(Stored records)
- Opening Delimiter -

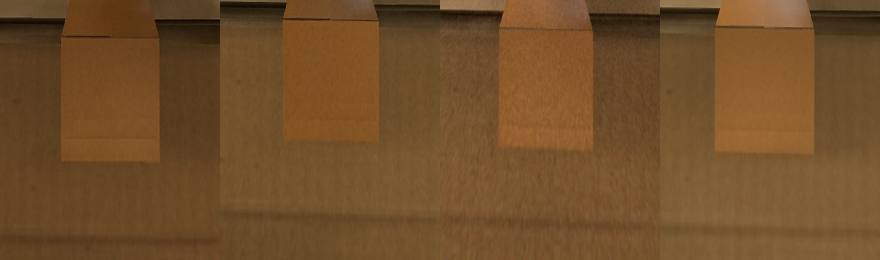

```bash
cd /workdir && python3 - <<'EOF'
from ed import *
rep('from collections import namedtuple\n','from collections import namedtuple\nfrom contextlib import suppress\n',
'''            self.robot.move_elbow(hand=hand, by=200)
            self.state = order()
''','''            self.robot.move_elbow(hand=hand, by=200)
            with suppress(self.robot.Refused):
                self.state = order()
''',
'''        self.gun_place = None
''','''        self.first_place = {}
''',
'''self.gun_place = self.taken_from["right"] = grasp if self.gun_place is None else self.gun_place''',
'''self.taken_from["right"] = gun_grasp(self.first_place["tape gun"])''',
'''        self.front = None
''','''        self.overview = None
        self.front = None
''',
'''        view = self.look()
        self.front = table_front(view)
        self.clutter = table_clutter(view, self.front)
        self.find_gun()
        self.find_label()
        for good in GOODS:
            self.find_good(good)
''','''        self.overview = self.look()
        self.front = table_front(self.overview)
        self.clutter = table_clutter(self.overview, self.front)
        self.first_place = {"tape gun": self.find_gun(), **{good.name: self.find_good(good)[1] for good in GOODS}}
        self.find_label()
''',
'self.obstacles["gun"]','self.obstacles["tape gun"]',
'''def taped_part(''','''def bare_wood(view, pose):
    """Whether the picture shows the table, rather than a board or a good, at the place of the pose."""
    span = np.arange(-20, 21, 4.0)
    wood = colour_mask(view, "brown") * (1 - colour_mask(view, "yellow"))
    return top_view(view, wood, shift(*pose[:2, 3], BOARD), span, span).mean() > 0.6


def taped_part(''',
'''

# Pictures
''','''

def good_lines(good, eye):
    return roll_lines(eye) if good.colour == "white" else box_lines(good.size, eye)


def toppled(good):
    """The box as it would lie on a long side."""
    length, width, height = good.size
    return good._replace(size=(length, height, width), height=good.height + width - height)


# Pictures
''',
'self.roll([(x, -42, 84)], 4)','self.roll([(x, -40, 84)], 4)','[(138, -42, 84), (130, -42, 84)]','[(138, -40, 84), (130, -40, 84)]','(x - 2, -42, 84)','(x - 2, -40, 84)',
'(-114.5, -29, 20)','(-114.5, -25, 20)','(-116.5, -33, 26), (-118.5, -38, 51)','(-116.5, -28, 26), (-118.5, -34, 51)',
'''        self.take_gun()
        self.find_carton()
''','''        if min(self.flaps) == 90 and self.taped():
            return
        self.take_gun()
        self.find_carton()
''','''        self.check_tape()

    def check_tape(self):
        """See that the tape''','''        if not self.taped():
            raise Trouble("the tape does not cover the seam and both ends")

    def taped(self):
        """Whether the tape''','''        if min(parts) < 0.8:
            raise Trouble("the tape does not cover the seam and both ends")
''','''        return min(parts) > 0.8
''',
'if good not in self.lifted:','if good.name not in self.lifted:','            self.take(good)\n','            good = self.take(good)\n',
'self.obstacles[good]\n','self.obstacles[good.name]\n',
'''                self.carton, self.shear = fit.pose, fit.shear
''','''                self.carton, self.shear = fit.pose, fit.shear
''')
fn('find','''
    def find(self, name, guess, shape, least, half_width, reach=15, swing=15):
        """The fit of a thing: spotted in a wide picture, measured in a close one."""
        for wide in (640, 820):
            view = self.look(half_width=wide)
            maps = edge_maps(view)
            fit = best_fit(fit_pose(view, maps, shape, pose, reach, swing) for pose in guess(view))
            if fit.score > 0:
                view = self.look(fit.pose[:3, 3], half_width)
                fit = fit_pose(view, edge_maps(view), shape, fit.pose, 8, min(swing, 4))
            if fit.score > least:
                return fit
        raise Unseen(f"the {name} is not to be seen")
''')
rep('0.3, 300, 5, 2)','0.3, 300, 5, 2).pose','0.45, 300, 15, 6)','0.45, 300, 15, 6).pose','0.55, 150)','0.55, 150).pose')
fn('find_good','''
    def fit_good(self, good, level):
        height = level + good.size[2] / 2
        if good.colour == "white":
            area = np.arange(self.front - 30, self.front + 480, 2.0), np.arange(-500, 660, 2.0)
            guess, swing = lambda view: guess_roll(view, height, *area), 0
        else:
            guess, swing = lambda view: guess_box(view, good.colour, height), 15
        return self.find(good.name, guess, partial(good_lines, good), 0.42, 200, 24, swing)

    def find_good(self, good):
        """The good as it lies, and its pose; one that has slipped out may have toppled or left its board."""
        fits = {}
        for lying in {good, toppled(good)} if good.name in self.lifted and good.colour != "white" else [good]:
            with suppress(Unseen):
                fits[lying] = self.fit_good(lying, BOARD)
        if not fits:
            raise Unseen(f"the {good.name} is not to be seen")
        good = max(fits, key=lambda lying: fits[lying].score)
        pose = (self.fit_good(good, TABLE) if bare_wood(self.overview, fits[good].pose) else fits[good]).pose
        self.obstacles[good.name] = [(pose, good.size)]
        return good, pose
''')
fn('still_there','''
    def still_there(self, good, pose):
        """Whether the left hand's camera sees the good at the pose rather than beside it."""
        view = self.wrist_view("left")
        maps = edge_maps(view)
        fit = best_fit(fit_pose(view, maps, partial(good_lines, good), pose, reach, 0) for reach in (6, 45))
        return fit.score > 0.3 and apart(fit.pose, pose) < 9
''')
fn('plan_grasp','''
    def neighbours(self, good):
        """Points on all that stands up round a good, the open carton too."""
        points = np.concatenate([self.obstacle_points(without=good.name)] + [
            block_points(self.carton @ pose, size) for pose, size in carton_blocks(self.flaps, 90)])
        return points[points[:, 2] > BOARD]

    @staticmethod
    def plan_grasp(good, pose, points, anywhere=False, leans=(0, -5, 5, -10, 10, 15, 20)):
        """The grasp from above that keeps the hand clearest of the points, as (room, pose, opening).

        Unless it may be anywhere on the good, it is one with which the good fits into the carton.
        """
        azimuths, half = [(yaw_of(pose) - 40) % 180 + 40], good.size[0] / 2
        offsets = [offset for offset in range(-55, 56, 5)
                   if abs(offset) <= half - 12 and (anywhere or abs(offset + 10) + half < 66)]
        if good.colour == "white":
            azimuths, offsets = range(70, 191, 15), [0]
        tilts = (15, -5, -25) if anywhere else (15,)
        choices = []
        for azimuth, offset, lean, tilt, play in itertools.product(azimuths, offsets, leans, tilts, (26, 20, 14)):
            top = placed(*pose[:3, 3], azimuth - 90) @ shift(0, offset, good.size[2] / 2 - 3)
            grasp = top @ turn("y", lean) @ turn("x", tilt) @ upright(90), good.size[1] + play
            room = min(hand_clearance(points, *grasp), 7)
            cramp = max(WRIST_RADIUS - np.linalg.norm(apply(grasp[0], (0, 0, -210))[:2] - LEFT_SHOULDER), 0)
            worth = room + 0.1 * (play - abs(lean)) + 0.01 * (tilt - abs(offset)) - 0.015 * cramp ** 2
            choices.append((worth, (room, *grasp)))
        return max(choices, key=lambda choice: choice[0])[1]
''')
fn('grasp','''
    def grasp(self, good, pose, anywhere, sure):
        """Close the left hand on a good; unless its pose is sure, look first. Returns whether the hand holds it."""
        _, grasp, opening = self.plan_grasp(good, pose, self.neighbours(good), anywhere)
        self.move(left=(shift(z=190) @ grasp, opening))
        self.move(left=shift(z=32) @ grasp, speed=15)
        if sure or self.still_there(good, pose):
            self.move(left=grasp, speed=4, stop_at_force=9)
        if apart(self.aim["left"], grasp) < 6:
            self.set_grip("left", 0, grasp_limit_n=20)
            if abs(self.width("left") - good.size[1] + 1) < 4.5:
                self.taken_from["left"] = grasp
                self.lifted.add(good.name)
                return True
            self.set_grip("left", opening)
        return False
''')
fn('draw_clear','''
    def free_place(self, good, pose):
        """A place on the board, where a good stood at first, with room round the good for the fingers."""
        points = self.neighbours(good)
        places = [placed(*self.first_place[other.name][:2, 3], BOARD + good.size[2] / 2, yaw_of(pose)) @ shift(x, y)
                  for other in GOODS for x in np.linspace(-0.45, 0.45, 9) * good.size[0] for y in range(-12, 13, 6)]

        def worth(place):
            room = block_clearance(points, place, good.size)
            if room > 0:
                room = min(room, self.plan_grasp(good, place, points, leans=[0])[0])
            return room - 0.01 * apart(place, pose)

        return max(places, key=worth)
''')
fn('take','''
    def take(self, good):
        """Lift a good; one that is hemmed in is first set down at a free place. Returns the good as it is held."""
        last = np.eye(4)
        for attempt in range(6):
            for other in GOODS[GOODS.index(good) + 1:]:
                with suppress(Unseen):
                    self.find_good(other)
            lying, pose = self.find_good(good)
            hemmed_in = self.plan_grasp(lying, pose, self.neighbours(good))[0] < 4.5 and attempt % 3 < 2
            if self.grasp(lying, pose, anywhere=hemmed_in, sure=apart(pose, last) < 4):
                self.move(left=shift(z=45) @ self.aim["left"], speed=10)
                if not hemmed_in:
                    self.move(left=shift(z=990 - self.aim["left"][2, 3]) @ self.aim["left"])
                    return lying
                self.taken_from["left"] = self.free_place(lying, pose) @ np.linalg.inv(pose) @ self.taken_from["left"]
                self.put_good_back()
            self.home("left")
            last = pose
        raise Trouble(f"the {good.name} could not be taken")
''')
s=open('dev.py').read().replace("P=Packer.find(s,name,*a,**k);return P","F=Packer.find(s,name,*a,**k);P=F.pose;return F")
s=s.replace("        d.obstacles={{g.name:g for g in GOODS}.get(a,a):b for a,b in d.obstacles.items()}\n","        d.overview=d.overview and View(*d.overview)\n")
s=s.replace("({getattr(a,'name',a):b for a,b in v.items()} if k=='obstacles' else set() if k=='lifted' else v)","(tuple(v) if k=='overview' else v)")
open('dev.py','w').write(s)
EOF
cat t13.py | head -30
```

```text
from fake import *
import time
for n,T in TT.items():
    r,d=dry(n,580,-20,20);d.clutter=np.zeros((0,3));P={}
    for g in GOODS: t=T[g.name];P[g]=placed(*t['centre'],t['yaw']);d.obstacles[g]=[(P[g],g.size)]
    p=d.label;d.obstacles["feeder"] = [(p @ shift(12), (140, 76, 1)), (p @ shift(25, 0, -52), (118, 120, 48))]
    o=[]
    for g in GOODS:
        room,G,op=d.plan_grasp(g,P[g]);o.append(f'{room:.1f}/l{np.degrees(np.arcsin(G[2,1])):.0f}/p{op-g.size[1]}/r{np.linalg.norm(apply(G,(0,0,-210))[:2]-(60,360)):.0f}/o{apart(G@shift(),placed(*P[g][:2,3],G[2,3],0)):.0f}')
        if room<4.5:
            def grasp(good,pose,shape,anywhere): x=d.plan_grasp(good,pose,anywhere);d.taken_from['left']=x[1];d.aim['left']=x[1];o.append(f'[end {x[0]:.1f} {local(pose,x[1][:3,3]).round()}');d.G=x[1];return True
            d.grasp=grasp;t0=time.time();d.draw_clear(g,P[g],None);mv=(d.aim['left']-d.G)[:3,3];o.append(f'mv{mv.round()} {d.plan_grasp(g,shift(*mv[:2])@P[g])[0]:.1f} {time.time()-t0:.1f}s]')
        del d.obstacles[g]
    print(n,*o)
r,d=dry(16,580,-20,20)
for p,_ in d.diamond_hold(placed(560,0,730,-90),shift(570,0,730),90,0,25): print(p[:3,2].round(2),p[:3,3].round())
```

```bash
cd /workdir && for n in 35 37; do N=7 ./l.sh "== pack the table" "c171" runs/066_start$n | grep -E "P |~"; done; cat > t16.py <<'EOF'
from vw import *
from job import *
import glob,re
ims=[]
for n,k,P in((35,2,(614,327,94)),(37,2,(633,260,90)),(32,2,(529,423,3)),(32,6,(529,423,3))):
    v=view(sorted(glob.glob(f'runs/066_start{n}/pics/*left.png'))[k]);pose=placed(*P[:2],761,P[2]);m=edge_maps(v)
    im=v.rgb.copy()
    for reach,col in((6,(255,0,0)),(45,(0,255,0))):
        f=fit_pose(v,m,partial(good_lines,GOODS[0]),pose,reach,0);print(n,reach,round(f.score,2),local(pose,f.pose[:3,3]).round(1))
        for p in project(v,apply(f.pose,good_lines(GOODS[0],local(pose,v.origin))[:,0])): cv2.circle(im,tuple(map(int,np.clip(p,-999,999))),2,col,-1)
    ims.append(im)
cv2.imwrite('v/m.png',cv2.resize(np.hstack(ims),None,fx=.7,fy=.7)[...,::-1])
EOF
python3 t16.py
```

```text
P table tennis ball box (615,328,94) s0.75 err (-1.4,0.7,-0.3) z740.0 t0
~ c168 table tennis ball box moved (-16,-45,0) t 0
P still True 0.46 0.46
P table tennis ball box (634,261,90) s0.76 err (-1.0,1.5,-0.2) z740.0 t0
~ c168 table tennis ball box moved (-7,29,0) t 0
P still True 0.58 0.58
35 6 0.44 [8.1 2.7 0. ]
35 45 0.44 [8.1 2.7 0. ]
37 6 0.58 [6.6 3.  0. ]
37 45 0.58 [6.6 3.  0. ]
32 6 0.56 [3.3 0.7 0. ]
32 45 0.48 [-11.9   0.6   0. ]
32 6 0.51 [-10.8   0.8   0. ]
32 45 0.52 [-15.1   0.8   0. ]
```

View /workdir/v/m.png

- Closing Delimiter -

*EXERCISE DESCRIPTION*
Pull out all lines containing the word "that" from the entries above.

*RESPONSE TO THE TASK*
        """See that the tape''','''        if not self.taped():
        """The good as it lies, and its pose; one that has slipped out may have toppled or left its board."""
        """Points on all that stands up round a good, the open carton too."""
        """The grasp from above that keeps the hand clearest of the points, as (room, pose, opening).
        """Lift a good; one that is hemmed in is first set down at a free place. Returns the good as it is held."""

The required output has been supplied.